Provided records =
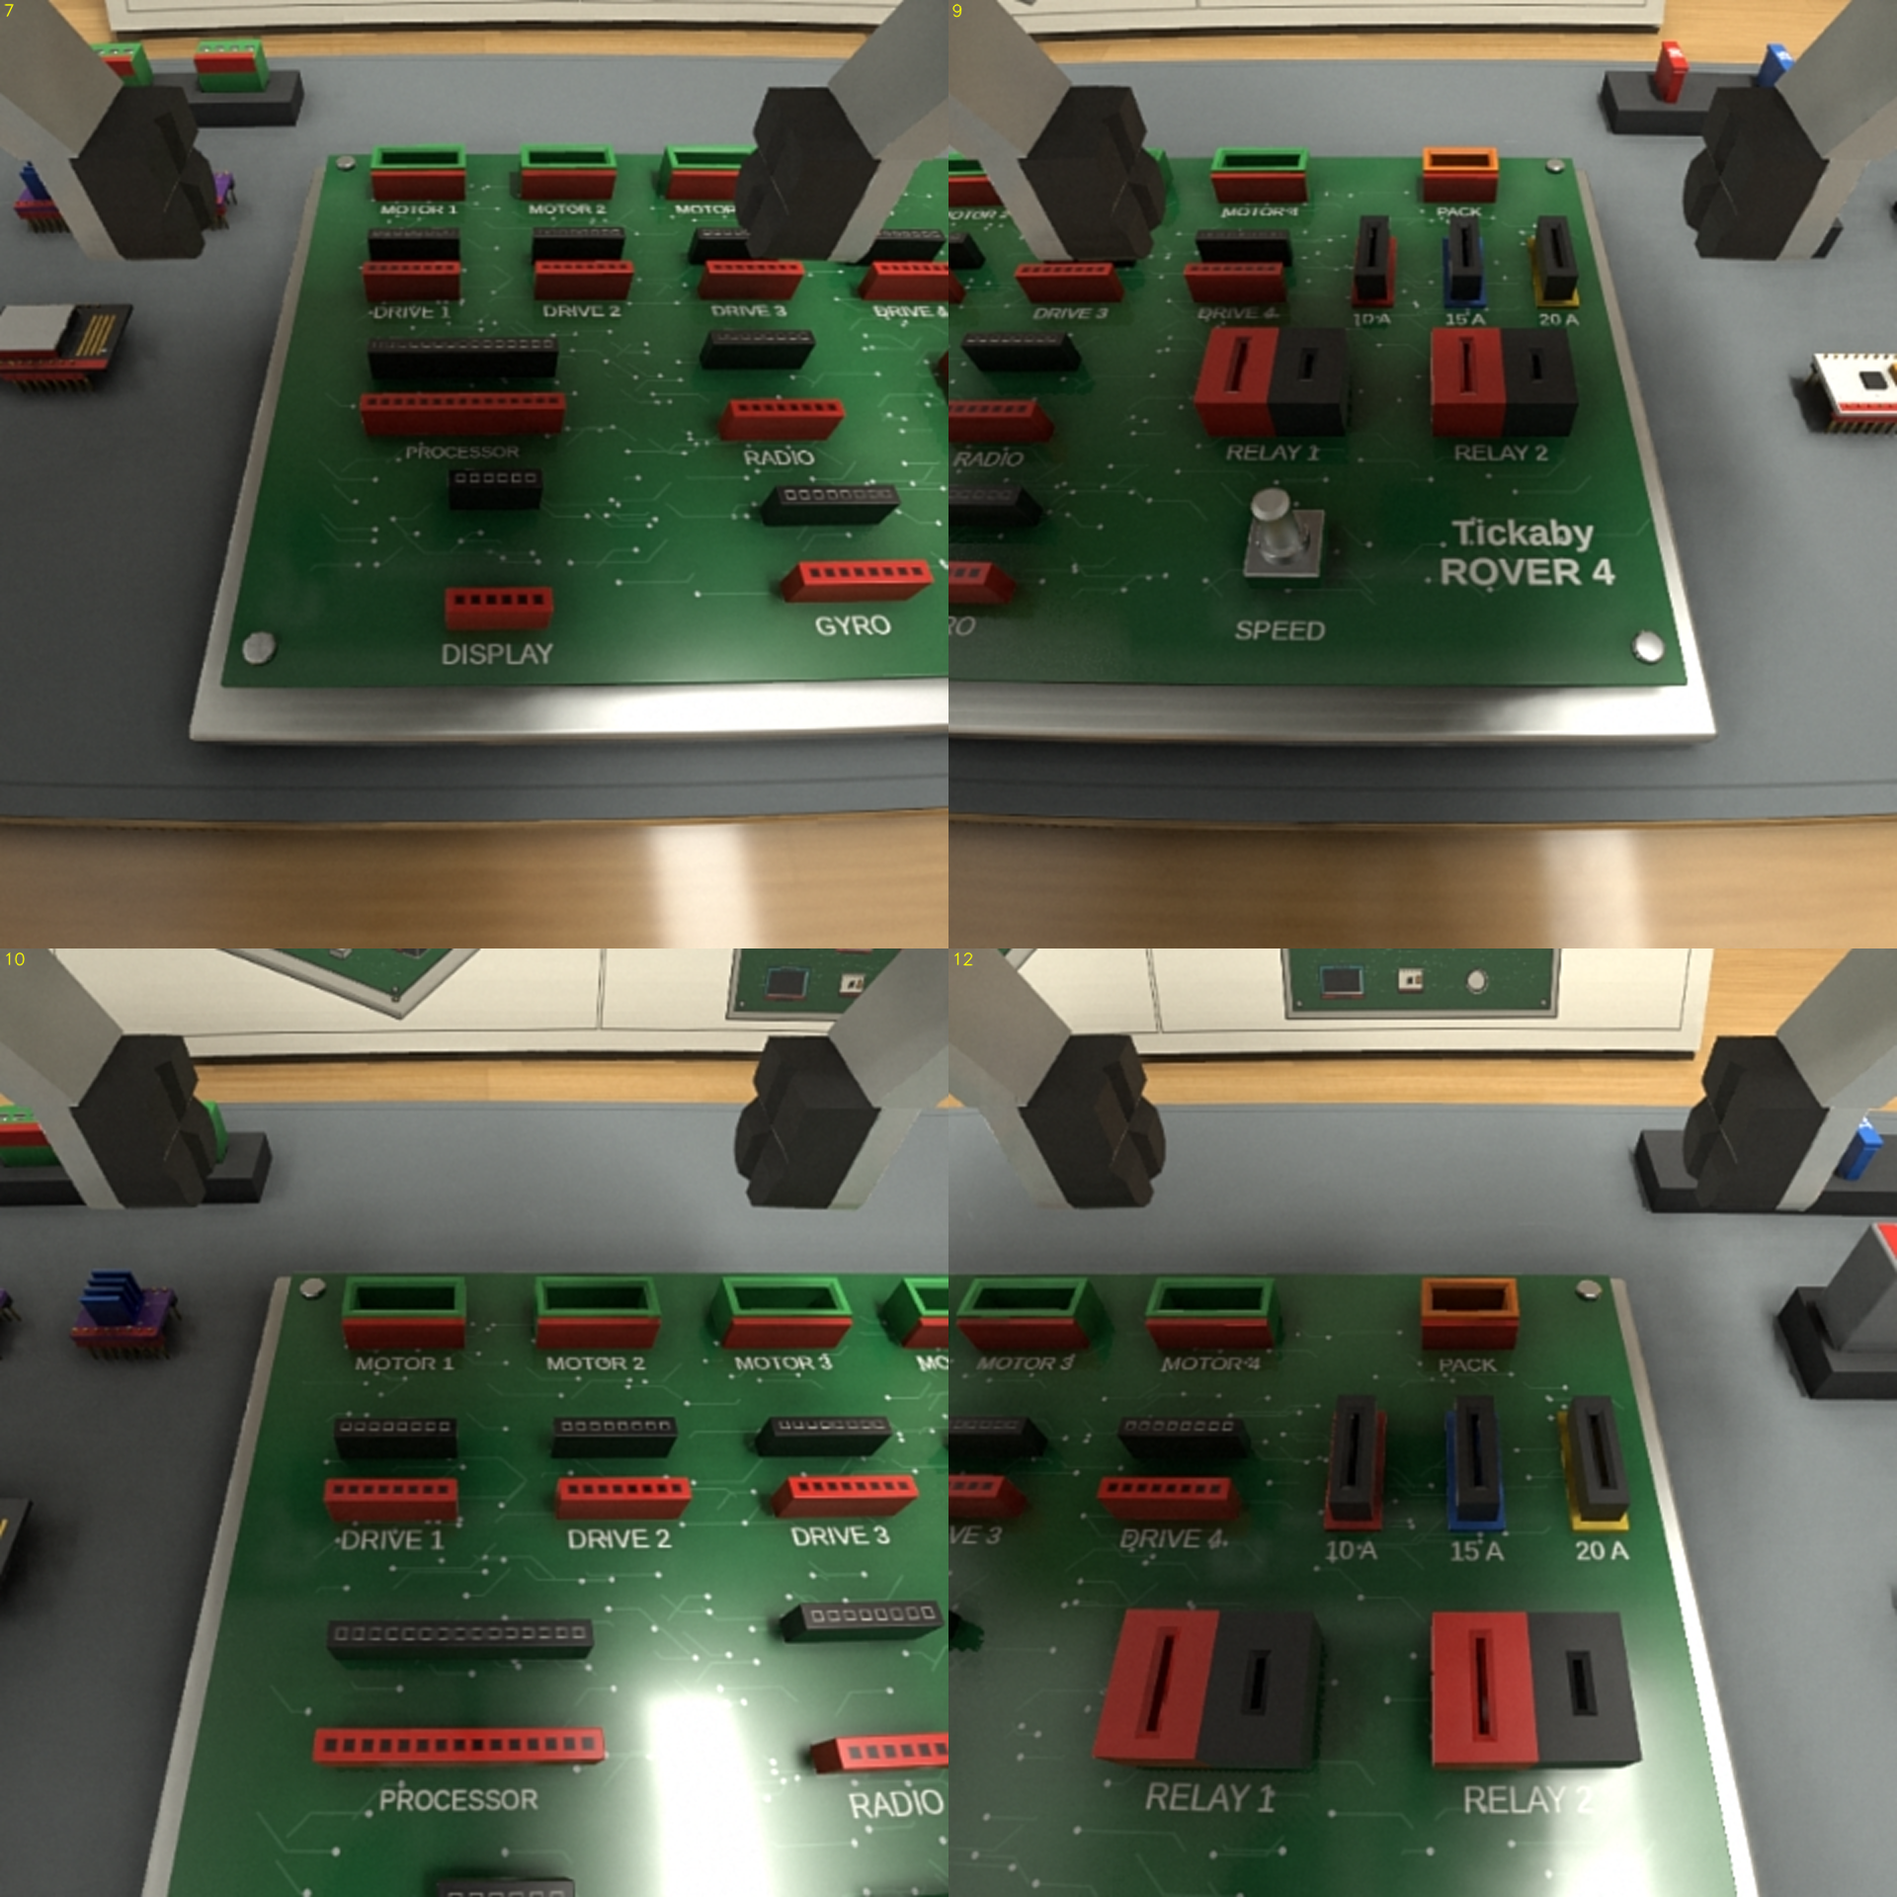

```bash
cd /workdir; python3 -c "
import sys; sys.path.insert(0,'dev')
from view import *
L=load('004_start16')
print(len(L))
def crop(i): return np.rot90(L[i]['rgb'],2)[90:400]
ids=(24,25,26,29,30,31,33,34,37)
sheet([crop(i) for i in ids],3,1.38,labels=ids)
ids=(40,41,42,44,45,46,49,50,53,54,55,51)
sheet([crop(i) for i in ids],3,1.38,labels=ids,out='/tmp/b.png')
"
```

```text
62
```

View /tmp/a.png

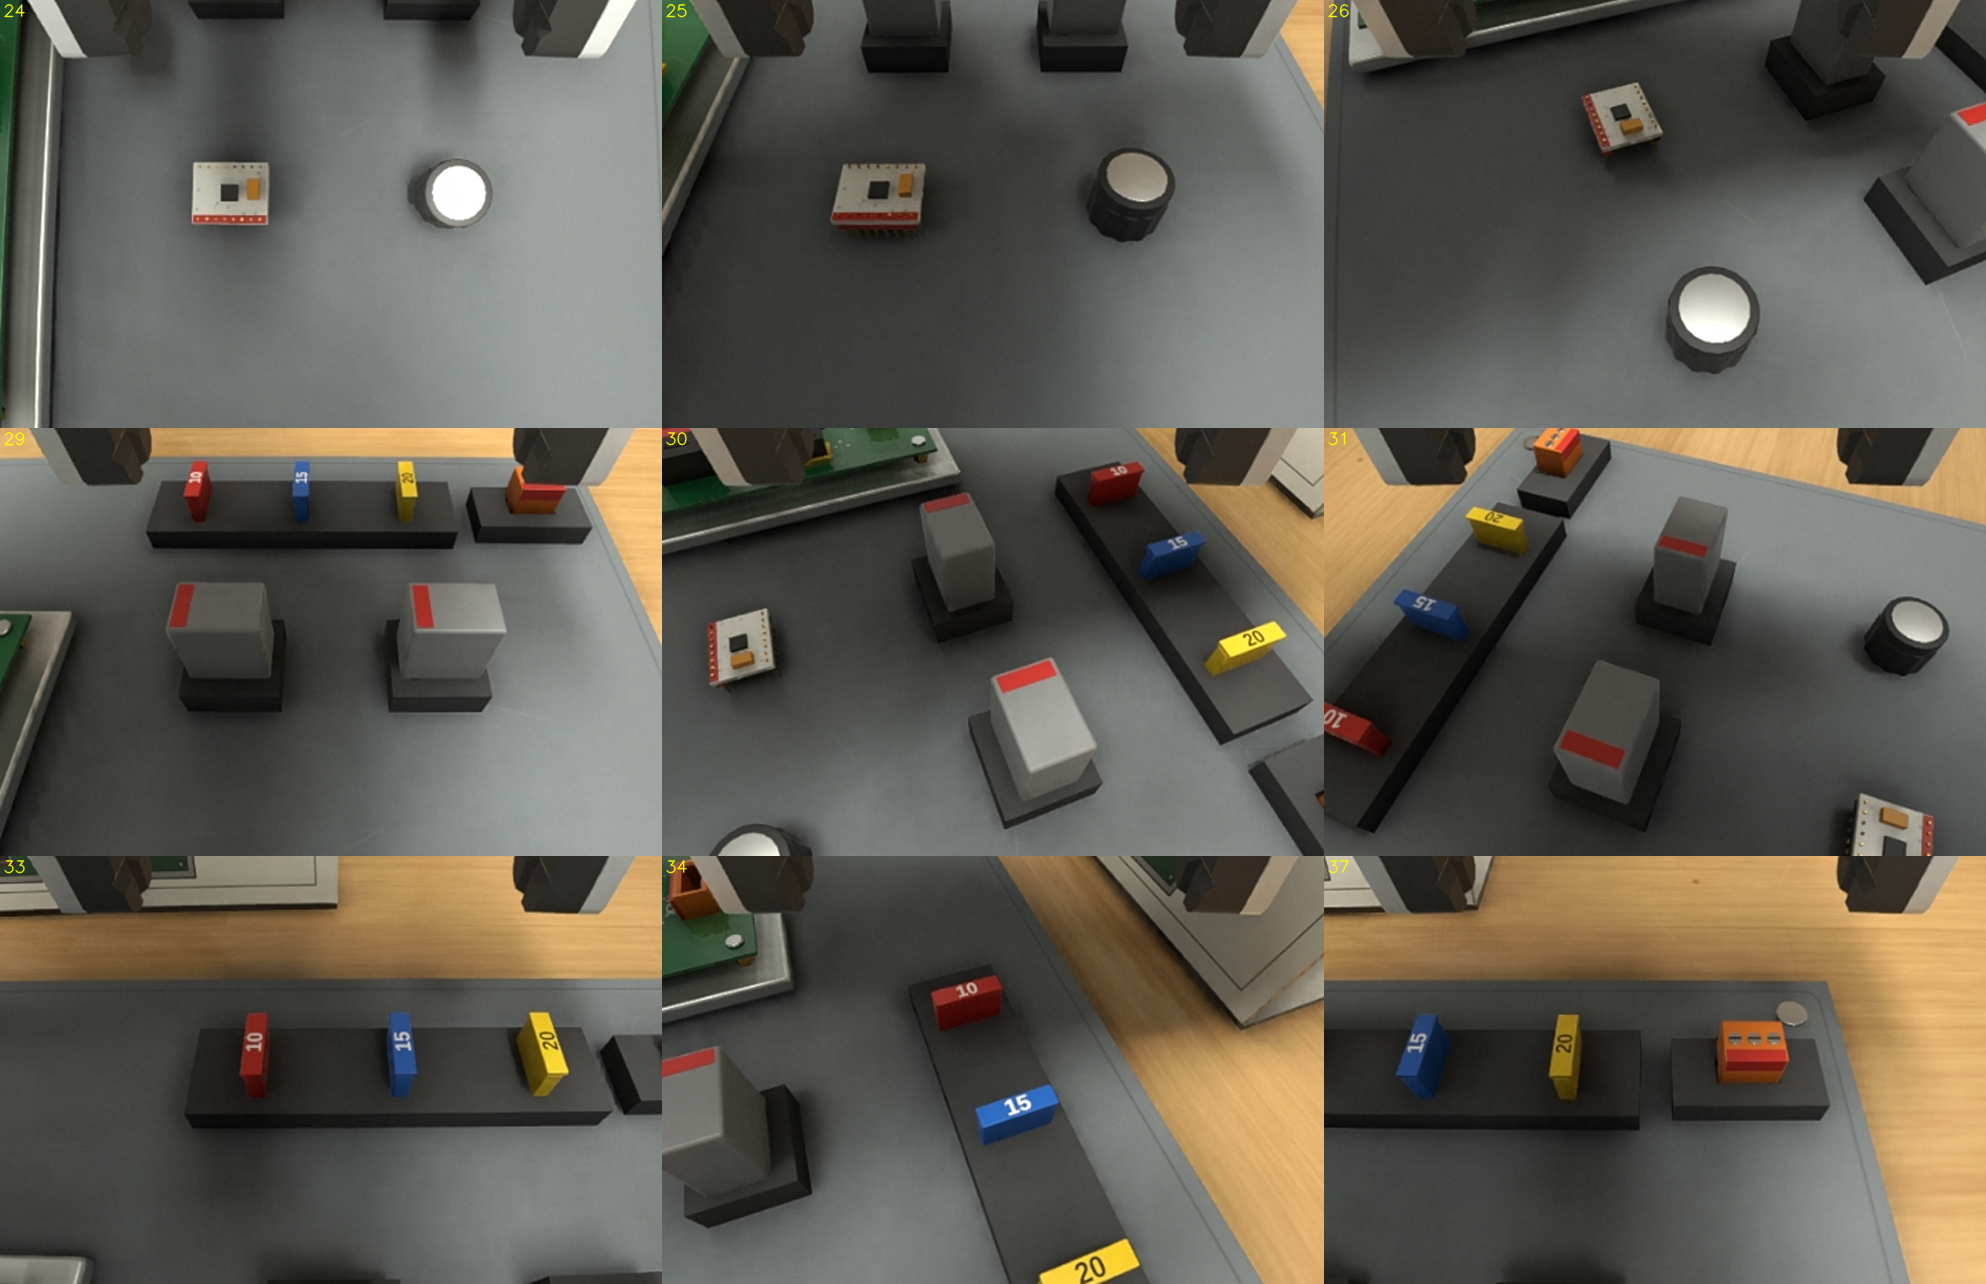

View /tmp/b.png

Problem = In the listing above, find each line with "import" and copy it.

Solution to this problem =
import sys; sys.path.insert(0,'dev')
from view import *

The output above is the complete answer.